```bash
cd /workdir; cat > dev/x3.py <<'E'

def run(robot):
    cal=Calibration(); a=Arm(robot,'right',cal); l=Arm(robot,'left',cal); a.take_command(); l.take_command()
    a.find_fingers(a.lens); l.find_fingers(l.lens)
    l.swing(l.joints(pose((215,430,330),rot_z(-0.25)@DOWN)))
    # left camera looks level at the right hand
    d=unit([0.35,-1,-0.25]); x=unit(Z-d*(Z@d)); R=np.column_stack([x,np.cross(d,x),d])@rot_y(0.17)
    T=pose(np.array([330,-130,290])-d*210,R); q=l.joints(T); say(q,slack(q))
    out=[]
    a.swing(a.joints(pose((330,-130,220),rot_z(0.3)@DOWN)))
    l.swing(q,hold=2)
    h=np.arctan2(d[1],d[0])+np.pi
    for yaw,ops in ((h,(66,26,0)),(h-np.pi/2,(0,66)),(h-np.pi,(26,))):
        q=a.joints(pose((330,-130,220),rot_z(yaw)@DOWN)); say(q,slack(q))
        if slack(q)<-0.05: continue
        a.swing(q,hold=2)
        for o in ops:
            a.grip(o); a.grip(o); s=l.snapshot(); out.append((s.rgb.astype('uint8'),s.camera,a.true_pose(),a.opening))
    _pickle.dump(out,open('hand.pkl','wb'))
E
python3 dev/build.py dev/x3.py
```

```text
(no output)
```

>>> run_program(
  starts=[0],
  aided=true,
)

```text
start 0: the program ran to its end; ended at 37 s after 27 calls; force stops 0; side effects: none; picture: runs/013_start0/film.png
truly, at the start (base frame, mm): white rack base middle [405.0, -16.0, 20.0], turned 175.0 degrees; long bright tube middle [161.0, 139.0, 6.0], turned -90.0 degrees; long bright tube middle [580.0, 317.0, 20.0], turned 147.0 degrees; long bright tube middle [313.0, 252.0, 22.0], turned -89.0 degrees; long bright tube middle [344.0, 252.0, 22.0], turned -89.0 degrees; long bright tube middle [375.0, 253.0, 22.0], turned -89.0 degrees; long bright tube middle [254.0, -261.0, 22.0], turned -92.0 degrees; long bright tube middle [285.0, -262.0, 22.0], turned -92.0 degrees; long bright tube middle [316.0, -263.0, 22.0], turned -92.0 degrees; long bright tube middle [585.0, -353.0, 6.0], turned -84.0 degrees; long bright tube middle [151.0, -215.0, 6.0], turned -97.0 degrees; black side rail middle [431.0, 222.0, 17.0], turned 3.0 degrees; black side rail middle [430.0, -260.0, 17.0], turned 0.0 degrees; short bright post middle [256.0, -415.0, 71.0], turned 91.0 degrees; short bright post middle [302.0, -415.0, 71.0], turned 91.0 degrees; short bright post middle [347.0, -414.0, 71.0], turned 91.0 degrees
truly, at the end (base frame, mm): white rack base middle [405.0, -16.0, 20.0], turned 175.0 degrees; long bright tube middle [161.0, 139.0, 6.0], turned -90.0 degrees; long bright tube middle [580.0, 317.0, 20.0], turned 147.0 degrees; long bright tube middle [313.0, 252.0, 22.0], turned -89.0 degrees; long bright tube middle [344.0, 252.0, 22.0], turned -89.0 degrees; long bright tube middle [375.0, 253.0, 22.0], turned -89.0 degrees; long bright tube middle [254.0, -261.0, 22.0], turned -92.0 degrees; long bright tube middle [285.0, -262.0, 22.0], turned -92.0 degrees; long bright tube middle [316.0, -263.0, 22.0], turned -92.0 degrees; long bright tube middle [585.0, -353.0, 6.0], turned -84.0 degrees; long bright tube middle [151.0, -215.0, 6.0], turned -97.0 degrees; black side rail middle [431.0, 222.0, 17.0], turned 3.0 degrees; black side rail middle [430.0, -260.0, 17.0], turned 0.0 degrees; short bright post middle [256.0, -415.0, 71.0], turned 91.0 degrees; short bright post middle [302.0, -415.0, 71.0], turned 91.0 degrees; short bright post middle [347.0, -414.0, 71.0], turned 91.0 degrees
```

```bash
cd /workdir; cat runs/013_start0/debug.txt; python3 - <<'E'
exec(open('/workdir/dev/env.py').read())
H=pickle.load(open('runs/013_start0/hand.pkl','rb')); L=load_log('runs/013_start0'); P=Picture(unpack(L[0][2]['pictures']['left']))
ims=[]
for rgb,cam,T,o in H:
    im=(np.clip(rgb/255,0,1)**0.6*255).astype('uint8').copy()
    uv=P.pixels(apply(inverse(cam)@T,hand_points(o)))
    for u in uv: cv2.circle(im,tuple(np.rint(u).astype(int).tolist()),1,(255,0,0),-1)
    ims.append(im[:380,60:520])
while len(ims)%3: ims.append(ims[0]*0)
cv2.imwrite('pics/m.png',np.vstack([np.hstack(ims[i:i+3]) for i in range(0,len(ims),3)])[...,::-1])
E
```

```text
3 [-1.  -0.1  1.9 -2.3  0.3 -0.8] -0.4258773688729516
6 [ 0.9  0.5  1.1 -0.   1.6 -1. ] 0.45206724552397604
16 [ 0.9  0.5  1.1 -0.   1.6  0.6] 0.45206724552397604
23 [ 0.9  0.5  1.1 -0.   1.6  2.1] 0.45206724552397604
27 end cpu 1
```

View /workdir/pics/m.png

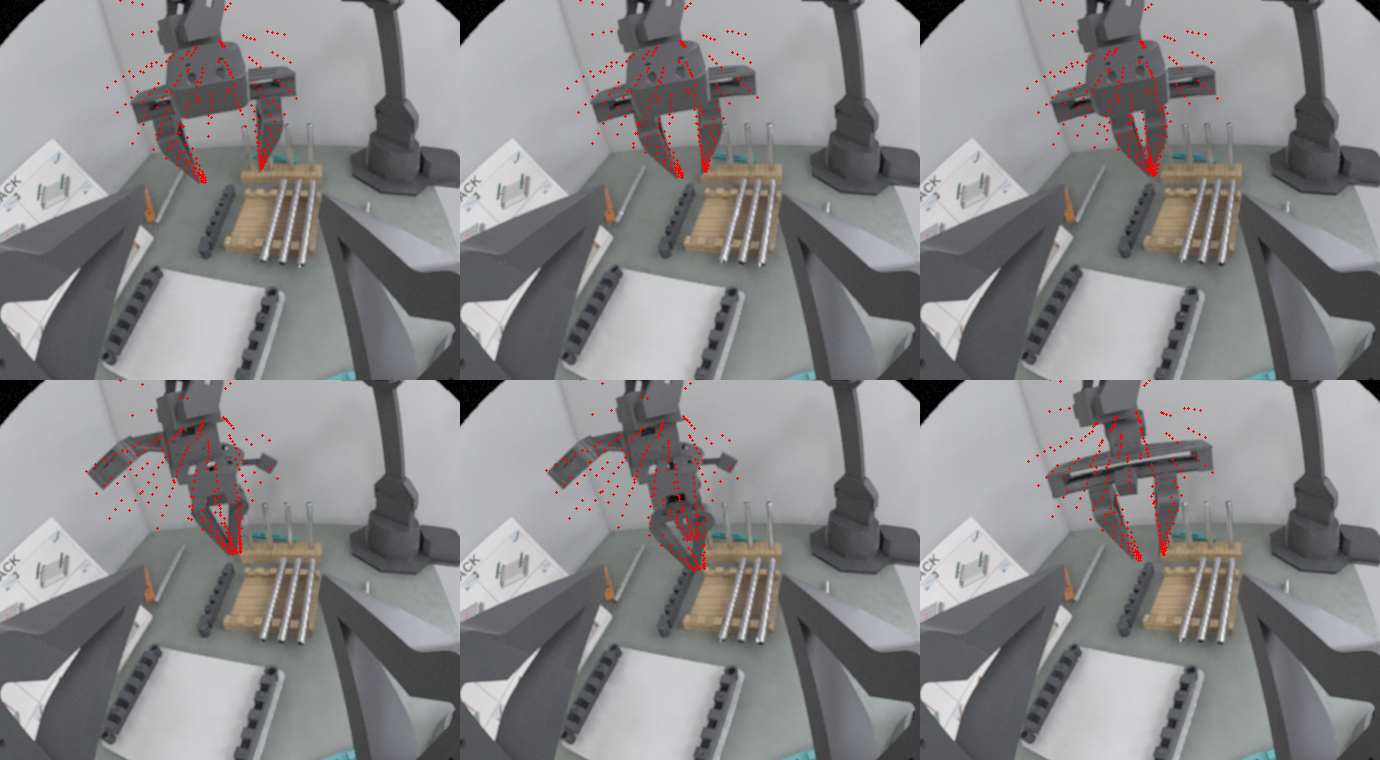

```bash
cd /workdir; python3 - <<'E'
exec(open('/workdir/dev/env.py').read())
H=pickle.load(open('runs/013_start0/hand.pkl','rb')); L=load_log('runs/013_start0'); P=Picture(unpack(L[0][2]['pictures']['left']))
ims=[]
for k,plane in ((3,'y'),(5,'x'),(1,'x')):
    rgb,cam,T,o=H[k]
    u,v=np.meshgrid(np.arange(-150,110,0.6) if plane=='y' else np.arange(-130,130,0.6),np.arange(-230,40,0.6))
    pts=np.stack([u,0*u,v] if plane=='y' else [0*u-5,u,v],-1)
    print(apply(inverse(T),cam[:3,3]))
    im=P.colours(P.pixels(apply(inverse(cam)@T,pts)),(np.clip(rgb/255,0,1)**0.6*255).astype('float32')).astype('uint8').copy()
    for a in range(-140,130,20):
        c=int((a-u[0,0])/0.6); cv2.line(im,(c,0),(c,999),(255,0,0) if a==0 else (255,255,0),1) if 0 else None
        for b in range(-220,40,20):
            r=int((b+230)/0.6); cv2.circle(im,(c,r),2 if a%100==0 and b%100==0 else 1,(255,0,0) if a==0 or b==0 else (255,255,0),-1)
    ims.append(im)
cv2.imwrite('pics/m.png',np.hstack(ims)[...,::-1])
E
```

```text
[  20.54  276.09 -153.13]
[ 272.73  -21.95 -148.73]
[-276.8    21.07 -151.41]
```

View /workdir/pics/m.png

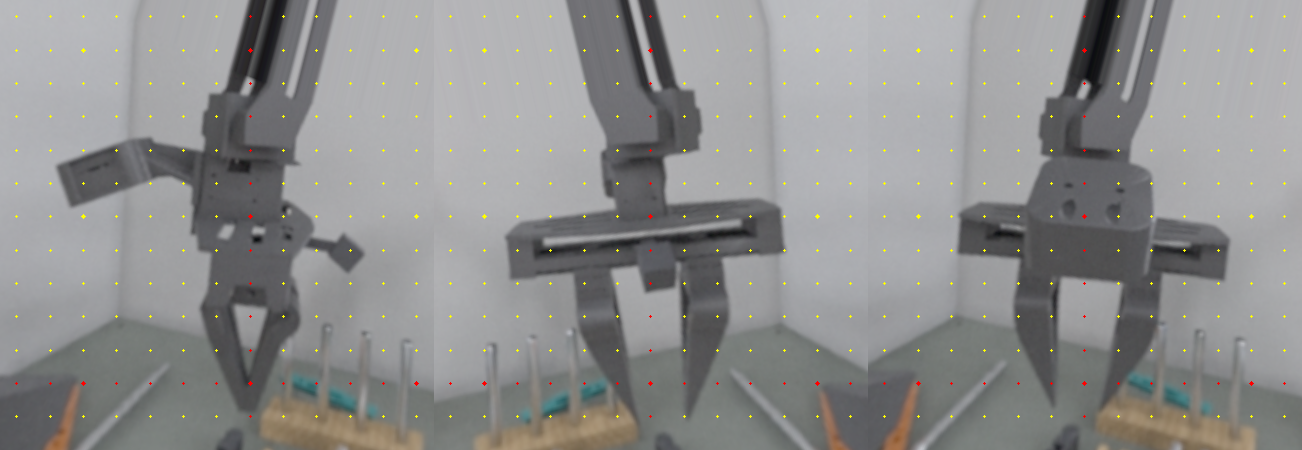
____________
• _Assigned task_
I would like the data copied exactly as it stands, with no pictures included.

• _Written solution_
```bash
cd /workdir; cat > dev/x3.py <<'E'

def run(robot):
    cal=Calibration(); a=Arm(robot,'right',cal); l=Arm(robot,'left',cal); a.take_command(); l.take_command()
    a.find_fingers(a.lens); l.find_fingers(l.lens)
    l.swing(l.joints(pose((215,430,330),rot_z(-0.25)@DOWN)))
    # left camera looks level at the right hand
    d=unit([0.35,-1,-0.25]); x=unit(Z-d*(Z@d)); R=np.column_stack([x,np.cross(d,x),d])@rot_y(0.17)
    T=pose(np.array([330,-130,290])-d*210,R); q=l.joints(T); say(q,slack(q))
    out=[]
    a.swing(a.joints(pose((330,-130,220),rot_z(0.3)@DOWN)))
    l.swing(q,hold=2)
    h=np.arctan2(d[1],d[0])+np.pi
    for yaw,ops in ((h,(66,26,0)),(h-np.pi/2,(0,66)),(h-np.pi,(26,))):
        q=a.joints(pose((330,-130,220),rot_z(yaw)@DOWN)); say(q,slack(q))
        if slack(q)<-0.05: continue
        a.swing(q,hold=2)
        for o in ops:
            a.grip(o); a.grip(o); s=l.snapshot(); out.append((s.rgb.astype('uint8'),s.camera,a.true_pose(),a.opening))
    _pickle.dump(out,open('hand.pkl','wb'))
E
python3 dev/build.py dev/x3.py
```

```text
(no output)
```

>>> run_program(
  starts=[0],
  aided=true,
)

```text
start 0: the program ran to its end; ended at 37 s after 27 calls; force stops 0; side effects: none; picture: runs/013_start0/film.png
truly, at the start (base frame, mm): white rack base middle [405.0, -16.0, 20.0], turned 175.0 degrees; long bright tube middle [161.0, 139.0, 6.0], turned -90.0 degrees; long bright tube middle [580.0, 317.0, 20.0], turned 147.0 degrees; long bright tube middle [313.0, 252.0, 22.0], turned -89.0 degrees; long bright tube middle [344.0, 252.0, 22.0], turned -89.0 degrees; long bright tube middle [375.0, 253.0, 22.0], turned -89.0 degrees; long bright tube middle [254.0, -261.0, 22.0], turned -92.0 degrees; long bright tube middle [285.0, -262.0, 22.0], turned -92.0 degrees; long bright tube middle [316.0, -263.0, 22.0], turned -92.0 degrees; long bright tube middle [585.0, -353.0, 6.0], turned -84.0 degrees; long bright tube middle [151.0, -215.0, 6.0], turned -97.0 degrees; black side rail middle [431.0, 222.0, 17.0], turned 3.0 degrees; black side rail middle [430.0, -260.0, 17.0], turned 0.0 degrees; short bright post middle [256.0, -415.0, 71.0], turned 91.0 degrees; short bright post middle [302.0, -415.0, 71.0], turned 91.0 degrees; short bright post middle [347.0, -414.0, 71.0], turned 91.0 degrees
truly, at the end (base frame, mm): white rack base middle [405.0, -16.0, 20.0], turned 175.0 degrees; long bright tube middle [161.0, 139.0, 6.0], turned -90.0 degrees; long bright tube middle [580.0, 317.0, 20.0], turned 147.0 degrees; long bright tube middle [313.0, 252.0, 22.0], turned -89.0 degrees; long bright tube middle [344.0, 252.0, 22.0], turned -89.0 degrees; long bright tube middle [375.0, 253.0, 22.0], turned -89.0 degrees; long bright tube middle [254.0, -261.0, 22.0], turned -92.0 degrees; long bright tube middle [285.0, -262.0, 22.0], turned -92.0 degrees; long bright tube middle [316.0, -263.0, 22.0], turned -92.0 degrees; long bright tube middle [585.0, -353.0, 6.0], turned -84.0 degrees; long bright tube middle [151.0, -215.0, 6.0], turned -97.0 degrees; black side rail middle [431.0, 222.0, 17.0], turned 3.0 degrees; black side rail middle [430.0, -260.0, 17.0], turned 0.0 degrees; short bright post middle [256.0, -415.0, 71.0], turned 91.0 degrees; short bright post middle [302.0, -415.0, 71.0], turned 91.0 degrees; short bright post middle [347.0, -414.0, 71.0], turned 91.0 degrees
```

```bash
cd /workdir; cat runs/013_start0/debug.txt; python3 - <<'E'
exec(open('/workdir/dev/env.py').read())
H=pickle.load(open('runs/013_start0/hand.pkl','rb')); L=load_log('runs/013_start0'); P=Picture(unpack(L[0][2]['pictures']['left']))
ims=[]
for rgb,cam,T,o in H:
    im=(np.clip(rgb/255,0,1)**0.6*255).astype('uint8').copy()
    uv=P.pixels(apply(inverse(cam)@T,hand_points(o)))
    for u in uv: cv2.circle(im,tuple(np.rint(u).astype(int).tolist()),1,(255,0,0),-1)
    ims.append(im[:380,60:520])
while len(ims)%3: ims.append(ims[0]*0)
cv2.imwrite('pics/m.png',np.vstack([np.hstack(ims[i:i+3]) for i in range(0,len(ims),3)])[...,::-1])
E
```

```text
3 [-1.  -0.1  1.9 -2.3  0.3 -0.8] -0.4258773688729516
6 [ 0.9  0.5  1.1 -0.   1.6 -1. ] 0.45206724552397604
16 [ 0.9  0.5  1.1 -0.   1.6  0.6] 0.45206724552397604
23 [ 0.9  0.5  1.1 -0.   1.6  2.1] 0.45206724552397604
27 end cpu 1
```

View /workdir/pics/m.png


```bash
cd /workdir; python3 - <<'E'
exec(open('/workdir/dev/env.py').read())
H=pickle.load(open('runs/013_start0/hand.pkl','rb')); L=load_log('runs/013_start0'); P=Picture(unpack(L[0][2]['pictures']['left']))
ims=[]
for k,plane in ((3,'y'),(5,'x'),(1,'x')):
    rgb,cam,T,o=H[k]
    u,v=np.meshgrid(np.arange(-150,110,0.6) if plane=='y' else np.arange(-130,130,0.6),np.arange(-230,40,0.6))
    pts=np.stack([u,0*u,v] if plane=='y' else [0*u-5,u,v],-1)
    print(apply(inverse(T),cam[:3,3]))
    im=P.colours(P.pixels(apply(inverse(cam)@T,pts)),(np.clip(rgb/255,0,1)**0.6*255).astype('float32')).astype('uint8').copy()
    for a in range(-140,130,20):
        c=int((a-u[0,0])/0.6); cv2.line(im,(c,0),(c,999),(255,0,0) if a==0 else (255,255,0),1) if 0 else None
        for b in range(-220,40,20):
            r=int((b+230)/0.6); cv2.circle(im,(c,r),2 if a%100==0 and b%100==0 else 1,(255,0,0) if a==0 or b==0 else (255,255,0),-1)
    ims.append(im)
cv2.imwrite('pics/m.png',np.hstack(ims)[...,::-1])
E
```

```text
[  20.54  276.09 -153.13]
[ 272.73  -21.95 -148.73]
[-276.8    21.07 -151.41]
```

View /workdir/pics/m.png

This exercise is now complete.